A. Gbegnon1, J. G. Armstrong1, J. Monestina1, J. W. Cromwell1 1University Of Iowa,General Surgery,Iowa City, IA, USA
Introduction: Hospital readmissions are costly and rates of these are increasingly being used as measures of quality. Several predictive models have been developed to aid in the identification of patients at high risk of readmission so that valuable readmission-prevention resources may be appropriately assigned. The LACE index (LI) has become the most widely used of these tools because of its ease-of-implementation using electronic health record data, even being embedded into some EHR systems. A LI of 10 or higher is frequently used to identify patients at high risk of readmission. The LI was developed primarily on non-surgical patients and has not been validated in the surgical populations to which it is now being applied. Poor discrimination of readmission risk in this population would likely result in under-resourcing of this group of patients. Our goal is to evaluate the performance of the LI on encounters of general surgery patients in our hospital.
Methods: We performed a retrospective analysis of patients who underwent a general surgery operation between January 2011 and March 2014, and whose readmission data was submitted to the National Surgical Quality Improvement Program (NSQIP). The primary outcome measure was unplanned, related readmissions within 30 days of operation.

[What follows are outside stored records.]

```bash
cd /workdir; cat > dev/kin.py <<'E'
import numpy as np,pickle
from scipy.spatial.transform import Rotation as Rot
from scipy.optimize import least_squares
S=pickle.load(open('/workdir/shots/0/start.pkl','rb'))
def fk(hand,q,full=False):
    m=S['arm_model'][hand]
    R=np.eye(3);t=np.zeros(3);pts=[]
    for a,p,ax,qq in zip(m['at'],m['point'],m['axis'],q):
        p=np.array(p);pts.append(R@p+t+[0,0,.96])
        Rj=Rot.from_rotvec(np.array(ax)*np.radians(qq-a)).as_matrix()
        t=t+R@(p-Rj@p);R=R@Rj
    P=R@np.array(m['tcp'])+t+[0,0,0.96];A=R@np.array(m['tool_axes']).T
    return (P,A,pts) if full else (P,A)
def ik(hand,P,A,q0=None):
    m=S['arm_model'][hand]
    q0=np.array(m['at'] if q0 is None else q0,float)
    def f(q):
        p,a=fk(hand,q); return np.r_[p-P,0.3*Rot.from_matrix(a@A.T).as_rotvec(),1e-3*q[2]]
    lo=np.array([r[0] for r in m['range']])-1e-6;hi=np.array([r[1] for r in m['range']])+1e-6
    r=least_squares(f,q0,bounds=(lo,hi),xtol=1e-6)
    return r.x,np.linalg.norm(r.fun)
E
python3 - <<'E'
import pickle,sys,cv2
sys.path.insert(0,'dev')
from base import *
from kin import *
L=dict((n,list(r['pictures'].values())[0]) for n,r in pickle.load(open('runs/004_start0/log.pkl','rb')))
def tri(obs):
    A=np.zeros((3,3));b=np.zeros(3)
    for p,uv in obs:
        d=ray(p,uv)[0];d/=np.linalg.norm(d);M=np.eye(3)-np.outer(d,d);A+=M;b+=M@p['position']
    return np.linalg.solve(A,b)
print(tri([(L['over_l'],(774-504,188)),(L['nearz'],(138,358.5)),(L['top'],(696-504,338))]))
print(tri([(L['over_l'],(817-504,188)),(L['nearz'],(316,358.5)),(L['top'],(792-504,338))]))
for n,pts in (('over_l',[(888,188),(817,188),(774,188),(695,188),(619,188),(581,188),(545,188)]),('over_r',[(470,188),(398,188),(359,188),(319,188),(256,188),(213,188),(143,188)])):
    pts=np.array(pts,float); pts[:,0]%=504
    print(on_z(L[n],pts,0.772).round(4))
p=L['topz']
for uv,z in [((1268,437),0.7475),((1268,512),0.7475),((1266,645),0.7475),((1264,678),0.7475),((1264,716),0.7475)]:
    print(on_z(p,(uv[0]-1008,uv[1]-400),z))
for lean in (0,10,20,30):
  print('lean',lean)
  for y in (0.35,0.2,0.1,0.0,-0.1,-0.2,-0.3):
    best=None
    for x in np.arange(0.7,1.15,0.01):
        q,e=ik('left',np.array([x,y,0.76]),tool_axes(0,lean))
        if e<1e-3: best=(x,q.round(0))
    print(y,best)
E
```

Exclusion criteria included patients who did not have a LI, who died within 30 days of their operation, and patients who had not been discharged within 30 days of their operation. To examine LI discrimination we generated a receiver operative characteristic (ROC) curve, and calculated the area under the curve (AUC). The LI was calculated by the method of van Walraven et al. from discrete elements within the EHR.
Results: There were 219 patient encounters that met inclusion criteria. The overall readmission rate in the study population was 12.8%. The readmission rate for encounters with a LI=<9 was 13.6%, while the readmission rate for LI >=10 was 9.5%. The positive predictive value using this threshold was 0.14. The AUC (c-statistic) for the LI was 0.51, indicative of poor discrimination.
Conclusion: This study is the first to attempt to validate the LI for identifying patients at high risk of readmission in a general surgery population. The LI exhibited poor positive predictive value and discrimination approaching that of random guesses in this population. With the LI being widely applied to hospital populations for the purpose of identifying patients in need of readmission prevention resources, general surgery patients may be under-resourced where this index is being used. Surgeons and hospitals should be aware of the limitations of the LI and seek other strategies for identifying surgical patients at high risk of readmission.